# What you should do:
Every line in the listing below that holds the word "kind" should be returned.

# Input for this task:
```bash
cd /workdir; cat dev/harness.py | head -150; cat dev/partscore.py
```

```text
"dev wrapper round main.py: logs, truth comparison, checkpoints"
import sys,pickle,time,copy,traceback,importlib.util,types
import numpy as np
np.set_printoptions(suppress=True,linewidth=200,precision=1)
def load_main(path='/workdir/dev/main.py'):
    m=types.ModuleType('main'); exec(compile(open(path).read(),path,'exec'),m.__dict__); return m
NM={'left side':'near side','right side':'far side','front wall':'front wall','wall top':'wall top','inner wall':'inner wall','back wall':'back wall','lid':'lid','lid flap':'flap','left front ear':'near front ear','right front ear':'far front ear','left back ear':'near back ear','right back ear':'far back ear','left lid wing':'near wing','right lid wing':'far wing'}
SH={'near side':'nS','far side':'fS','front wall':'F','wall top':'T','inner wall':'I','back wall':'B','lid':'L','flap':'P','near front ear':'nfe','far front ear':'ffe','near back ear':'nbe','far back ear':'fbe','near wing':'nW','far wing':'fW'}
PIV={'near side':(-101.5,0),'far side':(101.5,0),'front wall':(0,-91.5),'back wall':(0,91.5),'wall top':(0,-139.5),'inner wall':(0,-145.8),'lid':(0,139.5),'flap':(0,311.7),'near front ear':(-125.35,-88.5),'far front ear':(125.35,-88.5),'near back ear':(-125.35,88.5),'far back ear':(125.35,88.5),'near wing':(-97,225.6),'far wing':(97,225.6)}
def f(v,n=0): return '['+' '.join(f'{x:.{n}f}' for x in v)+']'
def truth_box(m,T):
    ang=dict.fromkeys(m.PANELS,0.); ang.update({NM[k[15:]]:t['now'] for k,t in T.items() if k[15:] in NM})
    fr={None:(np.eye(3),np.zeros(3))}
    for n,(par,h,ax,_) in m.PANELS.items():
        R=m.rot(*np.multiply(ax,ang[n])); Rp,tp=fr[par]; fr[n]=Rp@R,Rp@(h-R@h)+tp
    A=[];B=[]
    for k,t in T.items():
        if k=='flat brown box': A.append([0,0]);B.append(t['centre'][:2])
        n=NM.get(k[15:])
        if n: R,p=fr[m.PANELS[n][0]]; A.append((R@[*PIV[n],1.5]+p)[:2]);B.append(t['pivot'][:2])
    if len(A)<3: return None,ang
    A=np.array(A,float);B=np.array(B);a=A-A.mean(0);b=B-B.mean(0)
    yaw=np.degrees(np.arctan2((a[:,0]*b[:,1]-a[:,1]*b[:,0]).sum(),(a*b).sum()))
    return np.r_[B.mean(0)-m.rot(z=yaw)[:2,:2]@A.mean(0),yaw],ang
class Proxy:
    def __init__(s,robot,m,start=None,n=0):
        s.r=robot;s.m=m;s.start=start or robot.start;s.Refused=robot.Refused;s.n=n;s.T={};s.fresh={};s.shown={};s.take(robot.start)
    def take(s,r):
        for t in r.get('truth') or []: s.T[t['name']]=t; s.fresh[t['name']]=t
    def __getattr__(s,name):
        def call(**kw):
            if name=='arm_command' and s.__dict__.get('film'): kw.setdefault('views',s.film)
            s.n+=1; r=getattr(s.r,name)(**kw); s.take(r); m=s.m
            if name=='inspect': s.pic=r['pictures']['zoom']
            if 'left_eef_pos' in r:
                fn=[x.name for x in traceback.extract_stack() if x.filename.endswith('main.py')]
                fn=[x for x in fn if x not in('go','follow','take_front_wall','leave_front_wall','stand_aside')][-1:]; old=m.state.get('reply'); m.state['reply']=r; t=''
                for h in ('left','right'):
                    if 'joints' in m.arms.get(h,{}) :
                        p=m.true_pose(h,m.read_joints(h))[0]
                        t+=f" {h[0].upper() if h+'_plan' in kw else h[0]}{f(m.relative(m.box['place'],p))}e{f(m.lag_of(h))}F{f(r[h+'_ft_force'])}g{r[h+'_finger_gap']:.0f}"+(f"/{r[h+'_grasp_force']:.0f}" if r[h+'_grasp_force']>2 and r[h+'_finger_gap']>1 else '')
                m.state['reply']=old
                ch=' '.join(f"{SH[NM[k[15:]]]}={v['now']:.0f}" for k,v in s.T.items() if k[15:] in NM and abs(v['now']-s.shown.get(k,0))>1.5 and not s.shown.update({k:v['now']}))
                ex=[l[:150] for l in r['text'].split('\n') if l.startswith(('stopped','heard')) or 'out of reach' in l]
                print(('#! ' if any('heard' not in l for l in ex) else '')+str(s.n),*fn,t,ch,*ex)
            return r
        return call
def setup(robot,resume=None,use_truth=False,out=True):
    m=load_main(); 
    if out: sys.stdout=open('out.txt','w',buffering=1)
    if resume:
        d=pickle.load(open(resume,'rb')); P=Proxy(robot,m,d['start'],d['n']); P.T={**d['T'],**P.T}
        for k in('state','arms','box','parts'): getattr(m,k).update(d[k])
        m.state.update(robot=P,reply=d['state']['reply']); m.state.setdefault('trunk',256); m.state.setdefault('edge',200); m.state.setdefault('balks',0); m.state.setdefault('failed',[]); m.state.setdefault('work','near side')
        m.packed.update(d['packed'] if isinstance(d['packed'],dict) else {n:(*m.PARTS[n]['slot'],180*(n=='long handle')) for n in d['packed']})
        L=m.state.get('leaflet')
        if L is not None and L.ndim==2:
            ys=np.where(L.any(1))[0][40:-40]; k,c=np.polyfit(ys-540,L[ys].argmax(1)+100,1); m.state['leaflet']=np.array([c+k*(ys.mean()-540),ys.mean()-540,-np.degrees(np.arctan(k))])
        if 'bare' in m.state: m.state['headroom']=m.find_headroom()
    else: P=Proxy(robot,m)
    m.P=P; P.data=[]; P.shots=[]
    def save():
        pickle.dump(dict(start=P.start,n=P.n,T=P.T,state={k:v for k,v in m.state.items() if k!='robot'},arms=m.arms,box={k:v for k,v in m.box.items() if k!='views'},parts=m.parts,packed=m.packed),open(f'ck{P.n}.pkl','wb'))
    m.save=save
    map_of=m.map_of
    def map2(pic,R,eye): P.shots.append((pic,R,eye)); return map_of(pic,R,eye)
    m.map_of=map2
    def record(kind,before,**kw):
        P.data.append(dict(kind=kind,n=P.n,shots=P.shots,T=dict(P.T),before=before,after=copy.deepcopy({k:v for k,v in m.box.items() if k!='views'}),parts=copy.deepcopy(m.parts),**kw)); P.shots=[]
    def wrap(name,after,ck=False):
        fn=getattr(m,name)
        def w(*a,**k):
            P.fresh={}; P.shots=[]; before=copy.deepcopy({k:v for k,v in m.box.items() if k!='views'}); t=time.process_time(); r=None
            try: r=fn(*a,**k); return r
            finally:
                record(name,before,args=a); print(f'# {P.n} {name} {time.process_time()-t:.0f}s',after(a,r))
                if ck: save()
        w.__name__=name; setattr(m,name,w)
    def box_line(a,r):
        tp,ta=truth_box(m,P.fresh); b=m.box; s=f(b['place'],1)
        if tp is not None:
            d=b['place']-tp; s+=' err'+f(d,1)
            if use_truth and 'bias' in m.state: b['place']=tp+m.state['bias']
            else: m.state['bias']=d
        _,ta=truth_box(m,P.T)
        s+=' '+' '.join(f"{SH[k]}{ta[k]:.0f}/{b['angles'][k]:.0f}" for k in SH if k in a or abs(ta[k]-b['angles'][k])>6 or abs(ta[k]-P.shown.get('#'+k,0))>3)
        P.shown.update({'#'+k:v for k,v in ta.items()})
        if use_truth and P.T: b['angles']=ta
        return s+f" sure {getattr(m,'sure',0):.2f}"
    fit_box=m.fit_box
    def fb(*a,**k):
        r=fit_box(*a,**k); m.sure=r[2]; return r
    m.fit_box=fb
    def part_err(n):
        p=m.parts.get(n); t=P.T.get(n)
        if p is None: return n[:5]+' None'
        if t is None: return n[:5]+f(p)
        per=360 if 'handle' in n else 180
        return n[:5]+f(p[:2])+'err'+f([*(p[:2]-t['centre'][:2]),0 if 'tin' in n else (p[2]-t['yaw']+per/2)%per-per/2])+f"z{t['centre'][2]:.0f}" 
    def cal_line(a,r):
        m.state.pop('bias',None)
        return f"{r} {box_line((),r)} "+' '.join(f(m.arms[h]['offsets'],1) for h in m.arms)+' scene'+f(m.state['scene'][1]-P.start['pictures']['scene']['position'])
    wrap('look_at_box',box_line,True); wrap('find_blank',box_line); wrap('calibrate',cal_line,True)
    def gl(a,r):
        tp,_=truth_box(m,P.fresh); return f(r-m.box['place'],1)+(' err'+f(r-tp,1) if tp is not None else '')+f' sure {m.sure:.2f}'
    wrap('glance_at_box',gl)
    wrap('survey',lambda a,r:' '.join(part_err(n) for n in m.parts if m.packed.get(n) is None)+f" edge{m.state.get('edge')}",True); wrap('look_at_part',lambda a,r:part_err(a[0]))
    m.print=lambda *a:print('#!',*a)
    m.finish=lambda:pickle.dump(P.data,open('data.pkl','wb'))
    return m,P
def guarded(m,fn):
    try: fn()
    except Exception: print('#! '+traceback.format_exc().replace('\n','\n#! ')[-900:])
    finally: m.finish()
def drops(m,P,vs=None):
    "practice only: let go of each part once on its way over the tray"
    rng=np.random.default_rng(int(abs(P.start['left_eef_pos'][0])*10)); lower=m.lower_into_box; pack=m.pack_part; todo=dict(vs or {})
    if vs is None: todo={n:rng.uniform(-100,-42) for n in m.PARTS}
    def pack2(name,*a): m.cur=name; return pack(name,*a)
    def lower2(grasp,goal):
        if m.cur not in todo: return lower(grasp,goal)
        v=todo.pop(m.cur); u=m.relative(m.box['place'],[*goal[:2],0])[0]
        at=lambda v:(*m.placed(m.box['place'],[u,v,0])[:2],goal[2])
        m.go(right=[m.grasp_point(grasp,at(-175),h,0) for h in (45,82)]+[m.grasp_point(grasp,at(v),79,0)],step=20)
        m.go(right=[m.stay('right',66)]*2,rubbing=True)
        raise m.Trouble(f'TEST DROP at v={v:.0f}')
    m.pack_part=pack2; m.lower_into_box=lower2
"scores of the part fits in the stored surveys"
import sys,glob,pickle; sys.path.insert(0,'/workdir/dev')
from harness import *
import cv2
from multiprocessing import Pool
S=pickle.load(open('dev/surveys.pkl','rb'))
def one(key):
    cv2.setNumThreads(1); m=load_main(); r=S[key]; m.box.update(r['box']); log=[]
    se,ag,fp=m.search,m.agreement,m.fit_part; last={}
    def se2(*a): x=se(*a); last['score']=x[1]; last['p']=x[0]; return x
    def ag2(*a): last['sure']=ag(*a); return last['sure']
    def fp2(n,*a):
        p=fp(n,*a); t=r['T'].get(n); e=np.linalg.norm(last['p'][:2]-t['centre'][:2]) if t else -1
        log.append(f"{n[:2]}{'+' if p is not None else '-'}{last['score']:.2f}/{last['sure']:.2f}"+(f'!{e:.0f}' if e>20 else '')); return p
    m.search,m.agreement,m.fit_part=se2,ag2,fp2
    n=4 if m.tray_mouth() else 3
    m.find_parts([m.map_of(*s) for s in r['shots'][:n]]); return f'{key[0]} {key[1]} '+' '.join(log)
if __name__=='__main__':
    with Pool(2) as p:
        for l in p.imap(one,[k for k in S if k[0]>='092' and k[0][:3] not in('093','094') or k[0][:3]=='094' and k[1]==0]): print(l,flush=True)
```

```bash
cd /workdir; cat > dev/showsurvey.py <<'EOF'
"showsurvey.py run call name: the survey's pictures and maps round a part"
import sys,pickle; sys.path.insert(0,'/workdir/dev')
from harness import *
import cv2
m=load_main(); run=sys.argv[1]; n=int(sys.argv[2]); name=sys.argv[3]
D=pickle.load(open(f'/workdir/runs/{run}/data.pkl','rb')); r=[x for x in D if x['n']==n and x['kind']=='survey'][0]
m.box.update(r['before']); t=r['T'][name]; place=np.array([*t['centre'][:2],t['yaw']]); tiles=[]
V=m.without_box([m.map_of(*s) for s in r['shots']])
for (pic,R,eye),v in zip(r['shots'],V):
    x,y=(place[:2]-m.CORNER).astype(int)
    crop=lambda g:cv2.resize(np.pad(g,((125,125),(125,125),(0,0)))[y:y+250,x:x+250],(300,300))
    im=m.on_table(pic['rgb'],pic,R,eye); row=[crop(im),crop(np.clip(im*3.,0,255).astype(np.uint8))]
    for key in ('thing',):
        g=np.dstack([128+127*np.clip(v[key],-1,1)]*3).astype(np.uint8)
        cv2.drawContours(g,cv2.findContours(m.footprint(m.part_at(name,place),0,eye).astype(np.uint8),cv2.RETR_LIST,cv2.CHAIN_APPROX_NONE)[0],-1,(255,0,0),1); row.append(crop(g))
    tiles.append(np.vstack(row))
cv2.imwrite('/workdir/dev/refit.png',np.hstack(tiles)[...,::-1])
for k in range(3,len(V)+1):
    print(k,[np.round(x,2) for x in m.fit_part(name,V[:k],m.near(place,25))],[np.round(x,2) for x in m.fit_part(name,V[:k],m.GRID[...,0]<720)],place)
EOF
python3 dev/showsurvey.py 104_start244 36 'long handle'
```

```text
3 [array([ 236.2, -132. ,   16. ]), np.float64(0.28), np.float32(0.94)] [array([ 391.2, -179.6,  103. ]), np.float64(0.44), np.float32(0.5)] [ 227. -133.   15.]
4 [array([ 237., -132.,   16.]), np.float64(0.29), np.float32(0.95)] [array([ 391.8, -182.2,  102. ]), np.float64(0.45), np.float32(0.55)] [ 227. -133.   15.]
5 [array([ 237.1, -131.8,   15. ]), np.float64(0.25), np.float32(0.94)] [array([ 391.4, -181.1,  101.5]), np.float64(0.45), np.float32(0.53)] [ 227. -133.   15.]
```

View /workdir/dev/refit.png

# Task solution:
    def record(kind,before,**kw):
        P.data.append(dict(kind=kind,n=P.n,shots=P.shots,T=dict(P.T),before=before,after=copy.deepcopy({k:v for k,v in m.box.items() if k!='views'}),parts=copy.deepcopy(m.parts),**kw)); P.shots=[]
D=pickle.load(open(f'/workdir/runs/{run}/data.pkl','rb')); r=[x for x in D if x['n']==n and x['kind']=='survey'][0]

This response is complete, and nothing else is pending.